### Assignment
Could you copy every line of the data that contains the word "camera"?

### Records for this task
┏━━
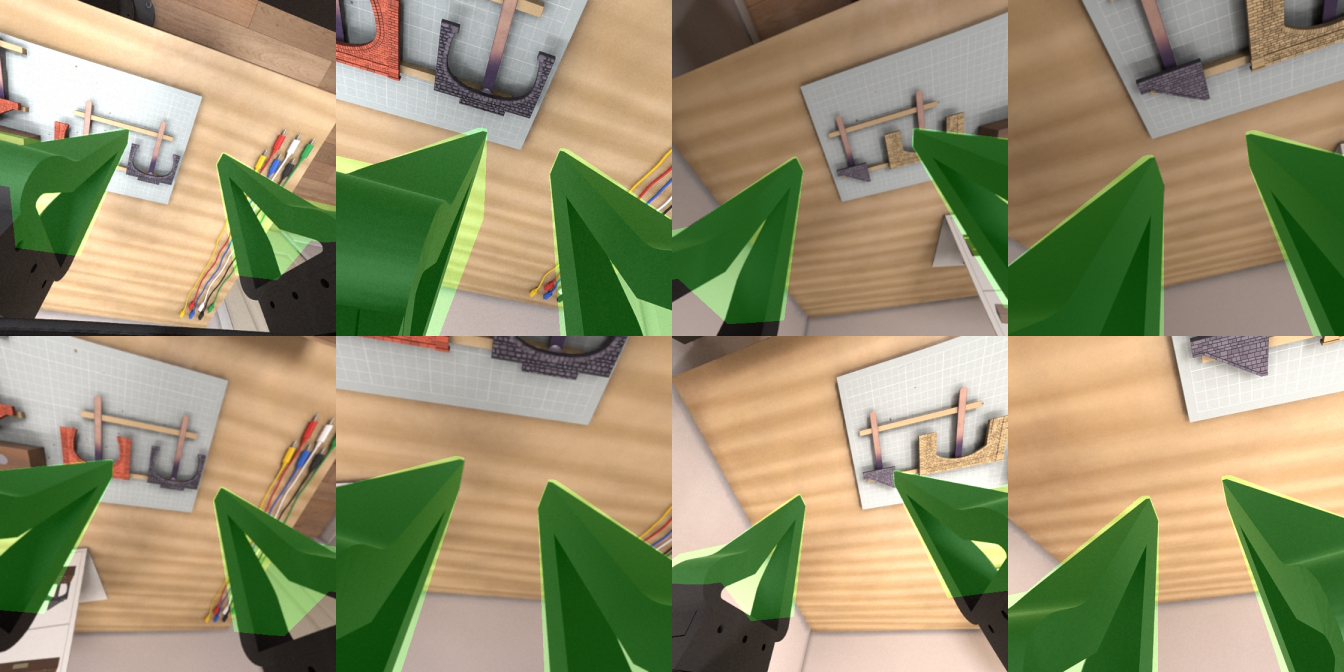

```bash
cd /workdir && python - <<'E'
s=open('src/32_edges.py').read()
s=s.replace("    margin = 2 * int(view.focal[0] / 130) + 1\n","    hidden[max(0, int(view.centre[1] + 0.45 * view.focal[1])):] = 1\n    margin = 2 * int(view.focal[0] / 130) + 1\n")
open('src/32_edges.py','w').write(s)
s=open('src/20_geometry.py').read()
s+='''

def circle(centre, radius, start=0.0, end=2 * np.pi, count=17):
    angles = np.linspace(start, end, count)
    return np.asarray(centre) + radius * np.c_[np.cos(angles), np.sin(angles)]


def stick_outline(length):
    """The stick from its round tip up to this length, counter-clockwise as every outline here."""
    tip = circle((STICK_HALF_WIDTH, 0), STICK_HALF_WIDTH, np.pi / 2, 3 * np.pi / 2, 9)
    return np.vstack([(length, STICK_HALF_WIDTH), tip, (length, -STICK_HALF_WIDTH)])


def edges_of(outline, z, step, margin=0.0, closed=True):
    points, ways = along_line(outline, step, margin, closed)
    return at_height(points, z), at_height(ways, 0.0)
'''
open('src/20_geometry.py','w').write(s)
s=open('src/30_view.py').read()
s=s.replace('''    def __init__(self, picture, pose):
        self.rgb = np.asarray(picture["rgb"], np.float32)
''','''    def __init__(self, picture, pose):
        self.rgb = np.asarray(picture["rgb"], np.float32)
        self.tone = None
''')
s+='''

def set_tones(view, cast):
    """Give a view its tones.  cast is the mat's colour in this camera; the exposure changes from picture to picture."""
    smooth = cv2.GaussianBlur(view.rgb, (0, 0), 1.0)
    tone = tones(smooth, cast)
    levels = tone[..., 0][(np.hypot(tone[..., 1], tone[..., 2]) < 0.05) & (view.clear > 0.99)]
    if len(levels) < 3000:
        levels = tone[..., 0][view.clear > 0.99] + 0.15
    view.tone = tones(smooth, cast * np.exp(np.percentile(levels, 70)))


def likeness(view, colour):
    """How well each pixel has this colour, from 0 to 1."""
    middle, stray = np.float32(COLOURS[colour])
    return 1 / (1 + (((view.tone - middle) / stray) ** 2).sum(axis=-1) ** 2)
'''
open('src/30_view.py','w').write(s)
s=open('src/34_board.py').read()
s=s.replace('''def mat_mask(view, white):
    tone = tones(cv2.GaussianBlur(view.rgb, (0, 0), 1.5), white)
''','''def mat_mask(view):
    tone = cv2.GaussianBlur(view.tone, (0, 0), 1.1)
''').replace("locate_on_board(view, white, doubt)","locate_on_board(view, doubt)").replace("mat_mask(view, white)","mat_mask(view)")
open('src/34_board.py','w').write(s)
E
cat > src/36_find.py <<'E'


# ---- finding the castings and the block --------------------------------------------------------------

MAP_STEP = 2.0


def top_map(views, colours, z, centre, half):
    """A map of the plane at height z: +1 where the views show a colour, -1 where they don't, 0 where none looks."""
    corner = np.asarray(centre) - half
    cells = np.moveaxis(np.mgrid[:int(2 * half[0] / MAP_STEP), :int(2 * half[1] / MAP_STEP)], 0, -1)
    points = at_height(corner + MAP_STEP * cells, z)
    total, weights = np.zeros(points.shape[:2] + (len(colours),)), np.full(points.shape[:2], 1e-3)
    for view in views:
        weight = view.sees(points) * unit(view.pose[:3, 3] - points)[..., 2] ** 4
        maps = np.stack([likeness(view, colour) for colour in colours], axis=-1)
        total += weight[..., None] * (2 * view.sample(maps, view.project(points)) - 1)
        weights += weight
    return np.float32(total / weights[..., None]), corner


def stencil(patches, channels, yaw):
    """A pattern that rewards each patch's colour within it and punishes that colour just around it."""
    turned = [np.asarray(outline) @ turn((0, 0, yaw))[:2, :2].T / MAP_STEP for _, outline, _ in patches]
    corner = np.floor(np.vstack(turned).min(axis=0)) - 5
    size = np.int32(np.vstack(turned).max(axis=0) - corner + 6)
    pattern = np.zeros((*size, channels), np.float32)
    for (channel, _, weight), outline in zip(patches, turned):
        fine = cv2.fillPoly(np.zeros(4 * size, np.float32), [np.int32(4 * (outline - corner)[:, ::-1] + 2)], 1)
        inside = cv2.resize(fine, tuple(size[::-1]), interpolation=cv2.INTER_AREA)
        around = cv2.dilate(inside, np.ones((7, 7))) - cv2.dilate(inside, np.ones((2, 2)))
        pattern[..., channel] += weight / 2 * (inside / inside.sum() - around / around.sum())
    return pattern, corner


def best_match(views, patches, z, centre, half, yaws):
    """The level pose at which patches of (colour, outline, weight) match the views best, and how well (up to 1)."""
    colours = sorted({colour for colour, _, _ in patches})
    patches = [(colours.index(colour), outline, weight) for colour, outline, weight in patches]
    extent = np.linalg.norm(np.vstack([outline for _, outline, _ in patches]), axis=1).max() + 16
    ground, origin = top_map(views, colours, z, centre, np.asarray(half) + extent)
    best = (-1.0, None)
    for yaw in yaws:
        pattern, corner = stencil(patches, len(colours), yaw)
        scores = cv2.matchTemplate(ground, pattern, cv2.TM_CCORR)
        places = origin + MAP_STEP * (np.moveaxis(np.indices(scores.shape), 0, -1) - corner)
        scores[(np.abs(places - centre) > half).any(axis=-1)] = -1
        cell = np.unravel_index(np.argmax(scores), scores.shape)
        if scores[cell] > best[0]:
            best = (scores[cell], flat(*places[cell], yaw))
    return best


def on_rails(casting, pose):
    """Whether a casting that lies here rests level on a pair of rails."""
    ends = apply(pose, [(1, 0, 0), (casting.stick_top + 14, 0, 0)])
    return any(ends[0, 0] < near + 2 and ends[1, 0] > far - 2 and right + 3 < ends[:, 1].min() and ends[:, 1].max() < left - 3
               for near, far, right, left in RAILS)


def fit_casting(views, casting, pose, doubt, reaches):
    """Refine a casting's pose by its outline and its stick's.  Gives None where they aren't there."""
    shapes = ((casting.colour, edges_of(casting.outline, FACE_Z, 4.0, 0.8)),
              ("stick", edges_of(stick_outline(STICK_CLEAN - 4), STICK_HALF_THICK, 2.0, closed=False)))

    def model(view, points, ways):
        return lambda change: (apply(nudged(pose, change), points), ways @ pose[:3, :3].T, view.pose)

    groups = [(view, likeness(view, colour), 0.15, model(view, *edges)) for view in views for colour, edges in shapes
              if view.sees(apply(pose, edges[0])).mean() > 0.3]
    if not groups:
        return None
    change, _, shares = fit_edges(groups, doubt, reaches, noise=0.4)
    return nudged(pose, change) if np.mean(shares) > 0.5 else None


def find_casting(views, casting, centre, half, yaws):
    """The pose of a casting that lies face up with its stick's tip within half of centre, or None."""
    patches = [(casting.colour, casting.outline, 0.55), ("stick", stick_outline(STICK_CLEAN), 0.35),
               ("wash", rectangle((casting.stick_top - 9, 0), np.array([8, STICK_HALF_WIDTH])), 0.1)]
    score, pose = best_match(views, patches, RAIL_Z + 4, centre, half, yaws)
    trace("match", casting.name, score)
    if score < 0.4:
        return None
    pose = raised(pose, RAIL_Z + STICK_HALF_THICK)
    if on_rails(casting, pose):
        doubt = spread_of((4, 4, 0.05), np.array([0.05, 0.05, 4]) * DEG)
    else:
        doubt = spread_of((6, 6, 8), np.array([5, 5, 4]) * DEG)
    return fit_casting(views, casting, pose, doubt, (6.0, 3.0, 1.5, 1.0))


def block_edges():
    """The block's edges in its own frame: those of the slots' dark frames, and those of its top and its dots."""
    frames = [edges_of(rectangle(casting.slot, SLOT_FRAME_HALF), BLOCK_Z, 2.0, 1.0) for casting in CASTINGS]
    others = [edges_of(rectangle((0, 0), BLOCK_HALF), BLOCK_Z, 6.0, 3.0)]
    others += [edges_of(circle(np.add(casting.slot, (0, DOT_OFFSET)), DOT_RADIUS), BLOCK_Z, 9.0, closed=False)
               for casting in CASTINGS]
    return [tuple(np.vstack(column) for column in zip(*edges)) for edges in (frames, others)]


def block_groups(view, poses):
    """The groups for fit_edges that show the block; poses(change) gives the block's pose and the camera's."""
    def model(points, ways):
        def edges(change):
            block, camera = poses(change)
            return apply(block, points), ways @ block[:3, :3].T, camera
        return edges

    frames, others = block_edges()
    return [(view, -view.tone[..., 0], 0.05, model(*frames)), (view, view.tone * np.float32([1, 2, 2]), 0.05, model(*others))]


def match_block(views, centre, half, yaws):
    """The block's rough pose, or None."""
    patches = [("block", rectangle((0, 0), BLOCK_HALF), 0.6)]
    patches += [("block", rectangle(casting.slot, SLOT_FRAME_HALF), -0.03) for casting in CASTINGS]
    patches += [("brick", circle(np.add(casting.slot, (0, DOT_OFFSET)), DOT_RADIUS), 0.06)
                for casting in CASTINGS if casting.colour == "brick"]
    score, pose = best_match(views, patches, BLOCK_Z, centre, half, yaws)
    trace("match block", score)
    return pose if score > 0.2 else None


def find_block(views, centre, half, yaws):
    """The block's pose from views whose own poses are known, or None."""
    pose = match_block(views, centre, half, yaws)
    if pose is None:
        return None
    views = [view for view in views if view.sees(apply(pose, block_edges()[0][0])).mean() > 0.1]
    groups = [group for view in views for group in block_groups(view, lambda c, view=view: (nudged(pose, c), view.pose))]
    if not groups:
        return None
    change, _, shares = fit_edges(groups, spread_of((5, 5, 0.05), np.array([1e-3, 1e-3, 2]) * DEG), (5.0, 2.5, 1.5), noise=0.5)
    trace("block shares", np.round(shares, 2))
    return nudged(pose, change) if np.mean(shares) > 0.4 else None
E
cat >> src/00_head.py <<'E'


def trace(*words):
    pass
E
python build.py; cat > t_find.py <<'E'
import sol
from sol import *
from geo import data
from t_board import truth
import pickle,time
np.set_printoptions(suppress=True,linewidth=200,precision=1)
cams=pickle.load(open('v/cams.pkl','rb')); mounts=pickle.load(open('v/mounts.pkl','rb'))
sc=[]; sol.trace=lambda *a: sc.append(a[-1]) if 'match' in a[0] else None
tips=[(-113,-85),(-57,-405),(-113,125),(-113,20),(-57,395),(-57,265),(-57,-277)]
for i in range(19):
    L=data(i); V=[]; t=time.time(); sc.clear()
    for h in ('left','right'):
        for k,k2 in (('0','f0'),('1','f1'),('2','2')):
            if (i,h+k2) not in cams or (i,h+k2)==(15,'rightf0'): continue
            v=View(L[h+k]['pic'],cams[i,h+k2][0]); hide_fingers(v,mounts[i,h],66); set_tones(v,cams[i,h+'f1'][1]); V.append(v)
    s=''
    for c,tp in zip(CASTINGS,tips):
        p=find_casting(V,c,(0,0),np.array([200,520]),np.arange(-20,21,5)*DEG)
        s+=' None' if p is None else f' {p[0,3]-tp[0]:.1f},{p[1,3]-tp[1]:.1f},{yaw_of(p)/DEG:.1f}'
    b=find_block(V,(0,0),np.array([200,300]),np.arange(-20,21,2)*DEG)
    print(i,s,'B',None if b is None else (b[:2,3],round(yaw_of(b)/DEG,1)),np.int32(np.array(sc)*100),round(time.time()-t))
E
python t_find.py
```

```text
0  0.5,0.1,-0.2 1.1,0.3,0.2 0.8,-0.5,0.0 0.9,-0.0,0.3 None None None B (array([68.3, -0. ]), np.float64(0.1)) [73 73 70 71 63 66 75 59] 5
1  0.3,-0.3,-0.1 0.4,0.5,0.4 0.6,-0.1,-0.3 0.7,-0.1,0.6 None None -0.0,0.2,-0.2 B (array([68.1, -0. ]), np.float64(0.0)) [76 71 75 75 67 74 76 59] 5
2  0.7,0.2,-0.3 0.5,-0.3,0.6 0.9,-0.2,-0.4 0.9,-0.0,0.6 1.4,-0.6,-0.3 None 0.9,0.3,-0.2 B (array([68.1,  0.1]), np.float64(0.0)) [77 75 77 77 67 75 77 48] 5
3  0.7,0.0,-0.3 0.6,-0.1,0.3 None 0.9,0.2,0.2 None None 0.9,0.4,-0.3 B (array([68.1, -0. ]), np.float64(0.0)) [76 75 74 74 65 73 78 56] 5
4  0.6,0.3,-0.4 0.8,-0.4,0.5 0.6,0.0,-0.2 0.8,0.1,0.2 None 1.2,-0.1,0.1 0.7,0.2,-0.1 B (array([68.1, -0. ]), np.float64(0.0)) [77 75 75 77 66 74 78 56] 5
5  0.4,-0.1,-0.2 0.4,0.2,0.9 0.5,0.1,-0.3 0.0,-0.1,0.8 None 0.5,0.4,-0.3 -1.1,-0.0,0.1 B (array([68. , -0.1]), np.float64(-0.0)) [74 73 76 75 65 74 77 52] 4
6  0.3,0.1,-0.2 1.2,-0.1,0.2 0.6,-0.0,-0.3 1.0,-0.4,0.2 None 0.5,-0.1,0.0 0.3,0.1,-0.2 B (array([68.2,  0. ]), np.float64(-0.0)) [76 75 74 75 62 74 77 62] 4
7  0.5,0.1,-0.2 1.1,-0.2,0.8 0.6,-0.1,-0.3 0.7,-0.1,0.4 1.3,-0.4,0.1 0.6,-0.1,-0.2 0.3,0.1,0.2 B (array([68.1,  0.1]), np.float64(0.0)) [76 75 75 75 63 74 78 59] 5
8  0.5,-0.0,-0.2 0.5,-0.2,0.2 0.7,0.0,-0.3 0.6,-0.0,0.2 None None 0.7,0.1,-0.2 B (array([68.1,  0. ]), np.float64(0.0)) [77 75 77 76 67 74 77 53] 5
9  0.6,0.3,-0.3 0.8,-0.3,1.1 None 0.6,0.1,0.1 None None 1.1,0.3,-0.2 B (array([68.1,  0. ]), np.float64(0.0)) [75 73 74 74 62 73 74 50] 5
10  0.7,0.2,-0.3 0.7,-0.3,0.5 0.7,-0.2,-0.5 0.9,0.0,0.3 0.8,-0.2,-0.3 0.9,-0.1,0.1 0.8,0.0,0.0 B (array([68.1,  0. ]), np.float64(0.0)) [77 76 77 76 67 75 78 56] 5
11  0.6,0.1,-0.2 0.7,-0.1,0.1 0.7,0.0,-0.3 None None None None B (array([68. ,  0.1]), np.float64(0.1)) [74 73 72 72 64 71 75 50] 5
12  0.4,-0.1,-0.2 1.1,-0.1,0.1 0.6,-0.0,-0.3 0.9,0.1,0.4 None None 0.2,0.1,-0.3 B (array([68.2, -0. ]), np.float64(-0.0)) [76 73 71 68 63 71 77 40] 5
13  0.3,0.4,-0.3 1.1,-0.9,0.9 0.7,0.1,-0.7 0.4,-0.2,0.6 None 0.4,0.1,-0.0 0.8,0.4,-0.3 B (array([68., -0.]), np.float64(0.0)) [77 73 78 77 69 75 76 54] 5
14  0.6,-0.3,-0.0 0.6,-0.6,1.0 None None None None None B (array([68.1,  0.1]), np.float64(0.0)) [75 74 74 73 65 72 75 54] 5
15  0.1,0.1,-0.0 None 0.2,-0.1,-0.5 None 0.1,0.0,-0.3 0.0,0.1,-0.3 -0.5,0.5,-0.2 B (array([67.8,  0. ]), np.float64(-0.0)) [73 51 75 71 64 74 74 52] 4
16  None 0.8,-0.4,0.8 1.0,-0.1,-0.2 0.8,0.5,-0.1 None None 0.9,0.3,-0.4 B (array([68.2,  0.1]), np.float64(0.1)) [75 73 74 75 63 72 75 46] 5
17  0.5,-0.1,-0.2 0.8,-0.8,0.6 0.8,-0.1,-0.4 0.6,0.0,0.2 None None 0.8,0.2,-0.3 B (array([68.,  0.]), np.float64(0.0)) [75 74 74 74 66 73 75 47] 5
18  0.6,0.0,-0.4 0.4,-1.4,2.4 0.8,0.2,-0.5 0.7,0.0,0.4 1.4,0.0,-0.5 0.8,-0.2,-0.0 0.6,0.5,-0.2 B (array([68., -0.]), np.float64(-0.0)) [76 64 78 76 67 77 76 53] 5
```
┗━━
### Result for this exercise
    """Give a view its tones.  cast is the mat's colour in this camera; the exposure changes from picture to picture."""
    """The groups for fit_edges that show the block; poses(change) gives the block's pose and the camera's."""
            block, camera = poses(change)
            return apply(block, points), ways @ block[:3, :3].T, camera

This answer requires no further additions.